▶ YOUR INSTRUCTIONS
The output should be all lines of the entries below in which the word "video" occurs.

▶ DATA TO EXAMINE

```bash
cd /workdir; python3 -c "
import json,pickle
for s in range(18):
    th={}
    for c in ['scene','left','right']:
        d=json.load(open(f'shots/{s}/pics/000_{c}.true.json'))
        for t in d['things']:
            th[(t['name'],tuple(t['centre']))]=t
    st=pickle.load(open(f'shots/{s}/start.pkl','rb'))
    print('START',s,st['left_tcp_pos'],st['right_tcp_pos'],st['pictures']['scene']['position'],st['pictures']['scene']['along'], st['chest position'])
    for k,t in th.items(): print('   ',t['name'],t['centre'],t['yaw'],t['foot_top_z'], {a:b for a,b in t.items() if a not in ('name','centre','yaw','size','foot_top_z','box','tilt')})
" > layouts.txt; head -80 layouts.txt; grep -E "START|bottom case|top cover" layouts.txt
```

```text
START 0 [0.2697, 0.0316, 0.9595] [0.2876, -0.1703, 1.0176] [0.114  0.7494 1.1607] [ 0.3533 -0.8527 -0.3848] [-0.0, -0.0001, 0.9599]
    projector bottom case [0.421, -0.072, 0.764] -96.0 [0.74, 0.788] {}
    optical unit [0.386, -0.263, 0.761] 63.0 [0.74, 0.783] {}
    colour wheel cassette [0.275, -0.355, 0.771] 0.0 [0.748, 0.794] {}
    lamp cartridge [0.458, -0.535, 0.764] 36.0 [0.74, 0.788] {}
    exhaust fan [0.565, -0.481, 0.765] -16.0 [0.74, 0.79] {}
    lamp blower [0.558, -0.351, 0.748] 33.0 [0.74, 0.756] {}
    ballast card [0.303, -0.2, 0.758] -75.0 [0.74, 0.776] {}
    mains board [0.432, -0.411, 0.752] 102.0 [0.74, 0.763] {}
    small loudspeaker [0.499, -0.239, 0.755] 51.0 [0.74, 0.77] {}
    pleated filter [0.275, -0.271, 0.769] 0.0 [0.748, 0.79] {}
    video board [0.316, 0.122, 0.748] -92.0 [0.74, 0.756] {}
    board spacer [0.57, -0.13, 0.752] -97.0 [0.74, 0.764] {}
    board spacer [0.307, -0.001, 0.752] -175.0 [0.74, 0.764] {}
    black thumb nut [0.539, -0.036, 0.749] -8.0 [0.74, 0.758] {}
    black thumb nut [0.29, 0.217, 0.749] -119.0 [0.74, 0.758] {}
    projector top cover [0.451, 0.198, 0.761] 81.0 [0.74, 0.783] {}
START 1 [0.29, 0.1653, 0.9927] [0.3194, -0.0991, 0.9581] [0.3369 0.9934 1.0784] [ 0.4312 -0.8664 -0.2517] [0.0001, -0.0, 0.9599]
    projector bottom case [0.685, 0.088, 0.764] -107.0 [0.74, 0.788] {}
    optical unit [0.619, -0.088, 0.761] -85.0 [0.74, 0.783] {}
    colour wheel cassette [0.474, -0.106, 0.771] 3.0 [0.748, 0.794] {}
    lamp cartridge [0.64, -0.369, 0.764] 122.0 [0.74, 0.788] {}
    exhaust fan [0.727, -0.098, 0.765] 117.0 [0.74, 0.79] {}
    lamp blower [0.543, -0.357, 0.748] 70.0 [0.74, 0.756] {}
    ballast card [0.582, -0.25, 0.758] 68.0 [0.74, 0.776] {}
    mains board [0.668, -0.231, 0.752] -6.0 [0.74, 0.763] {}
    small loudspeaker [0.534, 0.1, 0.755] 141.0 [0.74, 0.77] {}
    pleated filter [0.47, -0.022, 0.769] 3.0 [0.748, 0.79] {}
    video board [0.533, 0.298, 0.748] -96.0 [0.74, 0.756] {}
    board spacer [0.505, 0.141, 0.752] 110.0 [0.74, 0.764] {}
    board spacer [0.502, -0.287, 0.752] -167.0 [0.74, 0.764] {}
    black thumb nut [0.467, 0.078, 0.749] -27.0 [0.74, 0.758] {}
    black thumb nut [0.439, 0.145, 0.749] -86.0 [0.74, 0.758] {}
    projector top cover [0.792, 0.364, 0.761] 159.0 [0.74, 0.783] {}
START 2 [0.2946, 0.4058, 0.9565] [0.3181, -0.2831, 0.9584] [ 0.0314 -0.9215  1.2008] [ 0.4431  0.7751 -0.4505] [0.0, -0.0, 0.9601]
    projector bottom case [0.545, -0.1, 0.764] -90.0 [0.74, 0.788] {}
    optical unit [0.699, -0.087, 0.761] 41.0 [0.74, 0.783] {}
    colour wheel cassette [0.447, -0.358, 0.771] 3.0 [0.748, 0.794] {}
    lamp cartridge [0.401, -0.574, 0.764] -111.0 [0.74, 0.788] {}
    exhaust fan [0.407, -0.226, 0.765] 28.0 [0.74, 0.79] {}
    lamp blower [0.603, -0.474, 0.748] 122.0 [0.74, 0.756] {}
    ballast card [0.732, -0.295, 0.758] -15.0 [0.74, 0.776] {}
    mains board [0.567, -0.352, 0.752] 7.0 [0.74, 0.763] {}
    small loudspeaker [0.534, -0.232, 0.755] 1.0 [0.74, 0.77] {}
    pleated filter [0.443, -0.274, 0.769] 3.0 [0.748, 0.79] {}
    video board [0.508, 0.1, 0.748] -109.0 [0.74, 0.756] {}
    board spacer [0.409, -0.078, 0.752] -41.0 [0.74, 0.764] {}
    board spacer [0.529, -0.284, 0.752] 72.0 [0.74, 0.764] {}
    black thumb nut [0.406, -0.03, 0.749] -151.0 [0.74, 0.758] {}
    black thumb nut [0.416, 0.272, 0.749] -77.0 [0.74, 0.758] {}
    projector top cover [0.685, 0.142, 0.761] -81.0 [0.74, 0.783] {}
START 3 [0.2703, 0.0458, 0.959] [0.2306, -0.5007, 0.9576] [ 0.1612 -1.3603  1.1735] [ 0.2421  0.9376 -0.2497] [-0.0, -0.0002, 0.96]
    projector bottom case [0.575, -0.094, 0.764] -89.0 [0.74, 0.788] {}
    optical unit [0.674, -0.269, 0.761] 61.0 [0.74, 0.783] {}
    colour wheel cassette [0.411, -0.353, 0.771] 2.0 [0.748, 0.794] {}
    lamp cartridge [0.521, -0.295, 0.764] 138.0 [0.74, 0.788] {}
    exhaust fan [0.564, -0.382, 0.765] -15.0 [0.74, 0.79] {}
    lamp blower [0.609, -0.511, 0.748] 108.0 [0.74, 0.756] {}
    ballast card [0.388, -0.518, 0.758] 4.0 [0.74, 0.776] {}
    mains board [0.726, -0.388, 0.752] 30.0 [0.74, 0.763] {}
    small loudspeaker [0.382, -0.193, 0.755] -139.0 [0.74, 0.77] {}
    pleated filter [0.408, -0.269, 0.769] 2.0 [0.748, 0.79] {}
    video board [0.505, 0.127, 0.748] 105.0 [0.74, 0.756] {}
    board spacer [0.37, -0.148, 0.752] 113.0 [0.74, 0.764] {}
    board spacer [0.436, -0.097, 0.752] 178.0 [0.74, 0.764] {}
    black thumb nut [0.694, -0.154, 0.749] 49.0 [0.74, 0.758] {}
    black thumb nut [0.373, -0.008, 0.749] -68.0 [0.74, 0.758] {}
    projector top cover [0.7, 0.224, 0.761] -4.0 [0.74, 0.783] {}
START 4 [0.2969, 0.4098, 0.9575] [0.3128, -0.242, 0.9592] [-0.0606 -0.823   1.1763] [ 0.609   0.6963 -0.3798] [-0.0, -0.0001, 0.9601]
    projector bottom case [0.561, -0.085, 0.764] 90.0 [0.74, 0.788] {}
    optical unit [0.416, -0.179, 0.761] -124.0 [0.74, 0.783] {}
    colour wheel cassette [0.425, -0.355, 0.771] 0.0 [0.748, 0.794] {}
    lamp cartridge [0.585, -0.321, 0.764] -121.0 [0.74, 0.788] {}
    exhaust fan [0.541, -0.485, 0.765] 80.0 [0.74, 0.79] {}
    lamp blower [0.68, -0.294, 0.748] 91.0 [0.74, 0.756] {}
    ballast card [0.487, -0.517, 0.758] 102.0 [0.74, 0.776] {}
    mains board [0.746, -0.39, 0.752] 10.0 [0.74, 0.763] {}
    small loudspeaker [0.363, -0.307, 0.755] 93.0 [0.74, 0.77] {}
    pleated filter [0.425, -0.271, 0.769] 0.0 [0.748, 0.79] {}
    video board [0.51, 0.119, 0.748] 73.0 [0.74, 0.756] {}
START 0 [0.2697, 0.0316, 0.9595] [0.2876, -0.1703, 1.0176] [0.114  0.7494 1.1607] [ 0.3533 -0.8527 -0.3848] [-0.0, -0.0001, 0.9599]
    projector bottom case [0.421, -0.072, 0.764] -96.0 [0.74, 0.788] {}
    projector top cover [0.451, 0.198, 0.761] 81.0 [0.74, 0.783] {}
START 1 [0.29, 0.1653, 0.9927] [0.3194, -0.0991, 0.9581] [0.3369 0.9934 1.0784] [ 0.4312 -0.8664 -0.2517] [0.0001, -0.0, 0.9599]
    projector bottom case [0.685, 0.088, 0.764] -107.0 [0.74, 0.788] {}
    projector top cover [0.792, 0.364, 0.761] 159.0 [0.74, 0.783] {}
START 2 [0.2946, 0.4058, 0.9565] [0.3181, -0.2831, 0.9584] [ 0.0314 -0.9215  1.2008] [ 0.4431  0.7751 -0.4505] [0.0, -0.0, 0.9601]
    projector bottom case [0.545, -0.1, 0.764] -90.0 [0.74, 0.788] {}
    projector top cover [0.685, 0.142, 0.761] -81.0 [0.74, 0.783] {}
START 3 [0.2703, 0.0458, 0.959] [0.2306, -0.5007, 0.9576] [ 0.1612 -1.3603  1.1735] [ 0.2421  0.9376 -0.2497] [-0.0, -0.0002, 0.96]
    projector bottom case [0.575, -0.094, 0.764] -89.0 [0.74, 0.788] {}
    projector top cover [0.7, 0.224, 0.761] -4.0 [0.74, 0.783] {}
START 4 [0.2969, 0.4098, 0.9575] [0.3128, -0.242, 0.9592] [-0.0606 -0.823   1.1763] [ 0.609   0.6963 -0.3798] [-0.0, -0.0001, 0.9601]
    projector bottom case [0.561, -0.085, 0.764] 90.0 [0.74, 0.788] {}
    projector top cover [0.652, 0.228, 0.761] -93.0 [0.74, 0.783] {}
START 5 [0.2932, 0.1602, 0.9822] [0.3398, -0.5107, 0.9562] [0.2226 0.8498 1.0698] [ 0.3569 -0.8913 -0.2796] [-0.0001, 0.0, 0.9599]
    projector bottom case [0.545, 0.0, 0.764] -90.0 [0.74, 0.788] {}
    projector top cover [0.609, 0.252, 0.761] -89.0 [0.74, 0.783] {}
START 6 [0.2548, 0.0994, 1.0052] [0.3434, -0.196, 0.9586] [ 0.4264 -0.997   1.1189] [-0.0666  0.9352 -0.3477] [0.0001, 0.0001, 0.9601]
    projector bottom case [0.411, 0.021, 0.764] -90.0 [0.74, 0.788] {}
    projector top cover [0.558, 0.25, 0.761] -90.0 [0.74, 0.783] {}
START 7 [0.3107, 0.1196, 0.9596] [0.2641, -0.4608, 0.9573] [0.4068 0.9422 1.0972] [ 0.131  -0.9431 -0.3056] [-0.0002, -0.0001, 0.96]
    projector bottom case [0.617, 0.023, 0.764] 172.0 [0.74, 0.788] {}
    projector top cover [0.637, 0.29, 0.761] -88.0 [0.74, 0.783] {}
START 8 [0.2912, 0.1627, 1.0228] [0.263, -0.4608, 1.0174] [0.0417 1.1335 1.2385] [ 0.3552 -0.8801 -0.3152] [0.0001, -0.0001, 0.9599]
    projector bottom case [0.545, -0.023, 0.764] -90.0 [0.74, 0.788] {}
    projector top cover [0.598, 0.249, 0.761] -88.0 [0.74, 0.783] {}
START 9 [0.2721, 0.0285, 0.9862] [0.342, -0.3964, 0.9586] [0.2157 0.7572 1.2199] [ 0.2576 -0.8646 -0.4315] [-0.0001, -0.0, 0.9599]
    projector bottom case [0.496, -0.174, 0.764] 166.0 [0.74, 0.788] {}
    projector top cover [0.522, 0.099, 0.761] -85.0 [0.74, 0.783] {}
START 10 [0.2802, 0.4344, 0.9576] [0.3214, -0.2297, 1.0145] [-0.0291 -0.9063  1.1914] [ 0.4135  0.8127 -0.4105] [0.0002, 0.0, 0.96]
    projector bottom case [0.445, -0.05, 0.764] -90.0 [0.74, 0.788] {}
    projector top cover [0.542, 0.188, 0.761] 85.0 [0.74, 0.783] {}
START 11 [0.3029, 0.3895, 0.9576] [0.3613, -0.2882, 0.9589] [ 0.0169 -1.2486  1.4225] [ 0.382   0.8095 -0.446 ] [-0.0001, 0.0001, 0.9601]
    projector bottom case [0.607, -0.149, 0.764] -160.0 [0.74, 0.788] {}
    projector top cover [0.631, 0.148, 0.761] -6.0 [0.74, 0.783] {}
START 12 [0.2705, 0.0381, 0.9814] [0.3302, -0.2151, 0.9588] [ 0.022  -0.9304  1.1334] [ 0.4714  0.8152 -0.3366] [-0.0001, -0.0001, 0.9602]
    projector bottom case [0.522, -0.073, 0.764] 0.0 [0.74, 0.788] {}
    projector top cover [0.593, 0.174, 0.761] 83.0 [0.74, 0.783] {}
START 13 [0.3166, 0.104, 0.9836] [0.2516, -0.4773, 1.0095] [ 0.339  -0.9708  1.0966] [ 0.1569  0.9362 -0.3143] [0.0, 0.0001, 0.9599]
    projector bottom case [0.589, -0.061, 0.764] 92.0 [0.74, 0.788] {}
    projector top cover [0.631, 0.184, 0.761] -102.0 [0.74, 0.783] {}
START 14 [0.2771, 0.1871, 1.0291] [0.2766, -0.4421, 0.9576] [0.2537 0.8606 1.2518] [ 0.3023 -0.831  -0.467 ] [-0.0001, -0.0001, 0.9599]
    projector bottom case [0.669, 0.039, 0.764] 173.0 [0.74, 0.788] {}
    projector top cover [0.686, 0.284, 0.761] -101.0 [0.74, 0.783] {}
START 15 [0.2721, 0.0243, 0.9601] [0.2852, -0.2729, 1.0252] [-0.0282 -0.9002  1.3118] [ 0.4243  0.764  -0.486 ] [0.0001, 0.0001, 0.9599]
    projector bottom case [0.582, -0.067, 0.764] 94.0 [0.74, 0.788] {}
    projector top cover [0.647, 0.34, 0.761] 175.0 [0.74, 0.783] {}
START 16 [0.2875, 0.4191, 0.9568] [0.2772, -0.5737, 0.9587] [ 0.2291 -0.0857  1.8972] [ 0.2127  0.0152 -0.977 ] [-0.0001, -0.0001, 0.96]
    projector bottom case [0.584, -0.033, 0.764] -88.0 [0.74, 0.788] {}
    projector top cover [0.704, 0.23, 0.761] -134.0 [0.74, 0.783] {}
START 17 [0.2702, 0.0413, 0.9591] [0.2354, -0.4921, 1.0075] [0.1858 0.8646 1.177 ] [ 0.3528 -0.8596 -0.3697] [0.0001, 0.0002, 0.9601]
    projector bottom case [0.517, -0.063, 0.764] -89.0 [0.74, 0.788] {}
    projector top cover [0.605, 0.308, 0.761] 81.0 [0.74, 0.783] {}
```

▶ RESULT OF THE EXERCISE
    video board [0.316, 0.122, 0.748] -92.0 [0.74, 0.756] {}
    video board [0.533, 0.298, 0.748] -96.0 [0.74, 0.756] {}
    video board [0.508, 0.1, 0.748] -109.0 [0.74, 0.756] {}
    video board [0.505, 0.127, 0.748] 105.0 [0.74, 0.756] {}
    video board [0.51, 0.119, 0.748] 73.0 [0.74, 0.756] {}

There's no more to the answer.